1. What is Audible Captions?

Audible Captions is a soon-to-launch technology that will provide, at user request, machine-generated transcriptions to accompany Audible content s/he already owns. When the feature launches in September, at the start of the 2019 school year, it will allow listeners who choose to enable Captions to see a few lines of machine-generated text at a time as they hear the audiobook performed. We expect the feature to be available for all titles that pass our quality threshold.

2. Why did you develop Captions?

Audible Captions was designed with students in mind. Beginning in the 2019-2020 school year, it will be made available free with a curated bundle of selected titles to over 150,000 public school students across the country. The Audible Captions functionality was requested by Newark high school students using Audible as part of our Project Listen Up program, and we believe that in addition to meeting student needs it will increase accessibility for all listeners who face challenges understanding words. We will be making it available at no cost to all Audible customers, so students, parents and listeners everywhere can have access to this technology. While Audible will make the audiobooks available at no charge to students, all rights holders will be paid their standard royalties.

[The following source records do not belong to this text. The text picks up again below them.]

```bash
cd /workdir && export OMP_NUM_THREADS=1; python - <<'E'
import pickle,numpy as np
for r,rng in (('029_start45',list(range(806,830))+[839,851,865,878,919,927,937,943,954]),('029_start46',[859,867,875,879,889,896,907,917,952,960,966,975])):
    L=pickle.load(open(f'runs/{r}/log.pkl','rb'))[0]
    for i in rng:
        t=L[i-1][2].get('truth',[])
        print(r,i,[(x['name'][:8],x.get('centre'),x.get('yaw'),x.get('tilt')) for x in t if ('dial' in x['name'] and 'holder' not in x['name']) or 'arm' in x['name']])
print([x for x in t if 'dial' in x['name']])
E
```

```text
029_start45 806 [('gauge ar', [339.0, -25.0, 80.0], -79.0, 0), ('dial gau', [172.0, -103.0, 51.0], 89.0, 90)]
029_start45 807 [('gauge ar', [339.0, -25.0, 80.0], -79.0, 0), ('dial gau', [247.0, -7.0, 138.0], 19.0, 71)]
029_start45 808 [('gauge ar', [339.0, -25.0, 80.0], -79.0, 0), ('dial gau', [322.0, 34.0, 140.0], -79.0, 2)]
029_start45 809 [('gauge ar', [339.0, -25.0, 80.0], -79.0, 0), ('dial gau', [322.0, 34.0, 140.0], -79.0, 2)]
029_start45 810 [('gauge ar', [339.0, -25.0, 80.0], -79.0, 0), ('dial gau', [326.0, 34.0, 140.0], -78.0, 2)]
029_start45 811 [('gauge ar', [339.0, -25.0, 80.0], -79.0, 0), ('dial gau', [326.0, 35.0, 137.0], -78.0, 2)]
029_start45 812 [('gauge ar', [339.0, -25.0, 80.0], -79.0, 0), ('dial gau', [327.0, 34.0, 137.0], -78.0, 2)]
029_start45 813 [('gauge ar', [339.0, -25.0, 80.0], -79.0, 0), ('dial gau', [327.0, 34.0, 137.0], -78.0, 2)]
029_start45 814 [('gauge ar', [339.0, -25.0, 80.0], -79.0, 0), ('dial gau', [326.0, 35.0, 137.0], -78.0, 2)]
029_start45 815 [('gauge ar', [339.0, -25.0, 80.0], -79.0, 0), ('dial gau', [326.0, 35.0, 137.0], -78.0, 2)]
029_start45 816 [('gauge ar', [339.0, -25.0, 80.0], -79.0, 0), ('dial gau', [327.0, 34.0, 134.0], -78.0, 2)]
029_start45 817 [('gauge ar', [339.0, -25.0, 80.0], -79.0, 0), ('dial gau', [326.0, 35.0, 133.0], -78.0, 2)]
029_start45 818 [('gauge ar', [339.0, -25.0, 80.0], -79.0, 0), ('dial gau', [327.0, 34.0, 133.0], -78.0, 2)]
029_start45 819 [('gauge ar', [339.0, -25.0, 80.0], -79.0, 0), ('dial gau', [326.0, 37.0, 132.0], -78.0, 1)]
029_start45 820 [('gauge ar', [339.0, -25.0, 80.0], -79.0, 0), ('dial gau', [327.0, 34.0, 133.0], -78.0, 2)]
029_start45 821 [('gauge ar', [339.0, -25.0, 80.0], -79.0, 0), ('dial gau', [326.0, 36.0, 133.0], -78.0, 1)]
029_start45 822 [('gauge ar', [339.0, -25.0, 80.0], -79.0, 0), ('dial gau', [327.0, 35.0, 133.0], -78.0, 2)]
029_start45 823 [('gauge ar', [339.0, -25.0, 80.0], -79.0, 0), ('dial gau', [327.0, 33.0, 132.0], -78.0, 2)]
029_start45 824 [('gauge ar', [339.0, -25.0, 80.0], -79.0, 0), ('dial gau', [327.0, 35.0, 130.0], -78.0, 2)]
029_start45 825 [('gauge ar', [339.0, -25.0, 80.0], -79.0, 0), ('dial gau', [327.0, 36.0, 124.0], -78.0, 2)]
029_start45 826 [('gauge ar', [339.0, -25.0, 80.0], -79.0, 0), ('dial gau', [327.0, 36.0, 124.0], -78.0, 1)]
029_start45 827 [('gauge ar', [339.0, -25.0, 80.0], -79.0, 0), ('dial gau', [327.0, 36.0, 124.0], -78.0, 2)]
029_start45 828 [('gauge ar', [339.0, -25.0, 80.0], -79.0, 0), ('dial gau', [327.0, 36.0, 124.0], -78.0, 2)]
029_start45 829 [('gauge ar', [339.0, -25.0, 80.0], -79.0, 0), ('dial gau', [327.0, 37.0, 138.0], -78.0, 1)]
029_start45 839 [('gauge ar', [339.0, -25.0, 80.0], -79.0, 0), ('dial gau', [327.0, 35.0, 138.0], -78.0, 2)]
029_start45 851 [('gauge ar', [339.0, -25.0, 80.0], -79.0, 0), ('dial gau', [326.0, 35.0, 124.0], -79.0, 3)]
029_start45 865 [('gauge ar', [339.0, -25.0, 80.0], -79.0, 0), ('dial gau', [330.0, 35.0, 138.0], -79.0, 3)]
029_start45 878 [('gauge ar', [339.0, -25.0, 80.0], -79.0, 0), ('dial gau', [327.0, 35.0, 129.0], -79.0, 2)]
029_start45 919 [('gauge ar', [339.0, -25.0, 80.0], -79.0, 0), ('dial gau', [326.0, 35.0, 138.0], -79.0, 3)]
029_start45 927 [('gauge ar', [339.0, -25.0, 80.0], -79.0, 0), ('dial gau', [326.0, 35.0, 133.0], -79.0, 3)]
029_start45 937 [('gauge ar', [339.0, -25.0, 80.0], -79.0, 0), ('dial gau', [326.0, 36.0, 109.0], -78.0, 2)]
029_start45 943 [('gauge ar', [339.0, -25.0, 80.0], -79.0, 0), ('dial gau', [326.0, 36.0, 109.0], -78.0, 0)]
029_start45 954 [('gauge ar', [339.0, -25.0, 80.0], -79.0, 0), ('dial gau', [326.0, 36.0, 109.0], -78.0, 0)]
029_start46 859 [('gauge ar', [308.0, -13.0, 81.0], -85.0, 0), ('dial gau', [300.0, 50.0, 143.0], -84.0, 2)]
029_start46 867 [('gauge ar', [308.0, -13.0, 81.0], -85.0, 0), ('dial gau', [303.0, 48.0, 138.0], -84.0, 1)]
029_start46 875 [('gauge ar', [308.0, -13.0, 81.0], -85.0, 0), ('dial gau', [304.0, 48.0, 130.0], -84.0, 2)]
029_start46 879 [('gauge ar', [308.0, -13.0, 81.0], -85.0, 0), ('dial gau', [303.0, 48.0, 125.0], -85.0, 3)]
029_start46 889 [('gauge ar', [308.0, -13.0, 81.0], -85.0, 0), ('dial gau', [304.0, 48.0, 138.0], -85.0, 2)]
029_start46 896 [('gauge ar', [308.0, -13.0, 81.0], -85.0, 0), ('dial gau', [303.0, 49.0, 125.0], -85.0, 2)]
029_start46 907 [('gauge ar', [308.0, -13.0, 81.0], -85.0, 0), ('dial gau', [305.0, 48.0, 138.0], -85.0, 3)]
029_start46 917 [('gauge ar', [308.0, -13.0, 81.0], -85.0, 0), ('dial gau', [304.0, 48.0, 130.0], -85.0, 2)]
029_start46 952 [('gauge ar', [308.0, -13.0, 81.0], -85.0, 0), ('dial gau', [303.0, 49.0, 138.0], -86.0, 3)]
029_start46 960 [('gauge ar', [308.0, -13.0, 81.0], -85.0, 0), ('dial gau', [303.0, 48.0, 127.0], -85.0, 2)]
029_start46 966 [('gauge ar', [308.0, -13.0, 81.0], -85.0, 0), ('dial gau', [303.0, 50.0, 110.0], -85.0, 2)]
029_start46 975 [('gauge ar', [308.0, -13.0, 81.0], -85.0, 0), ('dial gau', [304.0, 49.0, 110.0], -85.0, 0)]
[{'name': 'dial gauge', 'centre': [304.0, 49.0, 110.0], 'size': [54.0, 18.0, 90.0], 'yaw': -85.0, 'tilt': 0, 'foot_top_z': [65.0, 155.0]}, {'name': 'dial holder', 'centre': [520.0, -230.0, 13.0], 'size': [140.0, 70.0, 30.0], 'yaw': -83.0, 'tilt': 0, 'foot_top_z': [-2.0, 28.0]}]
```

3. How is Captions different from an eBook?

Audible Captions does not make an eBook available to customers. It does not replicate or replace the print or eBook reading experience. Text is displayed progressively, and only a few lines at a time, while audio is playing, and listeners cannot read at their own pace or flip through pages as they could with a print book or eBook.

As Captions are computer-generated using automated technology, transcriptions are not an exact copy of the text, and errors may happen from time to time. Captions will be displayed only for audio that can be transcribed at a sufficiently high accuracy rate when requested by listeners.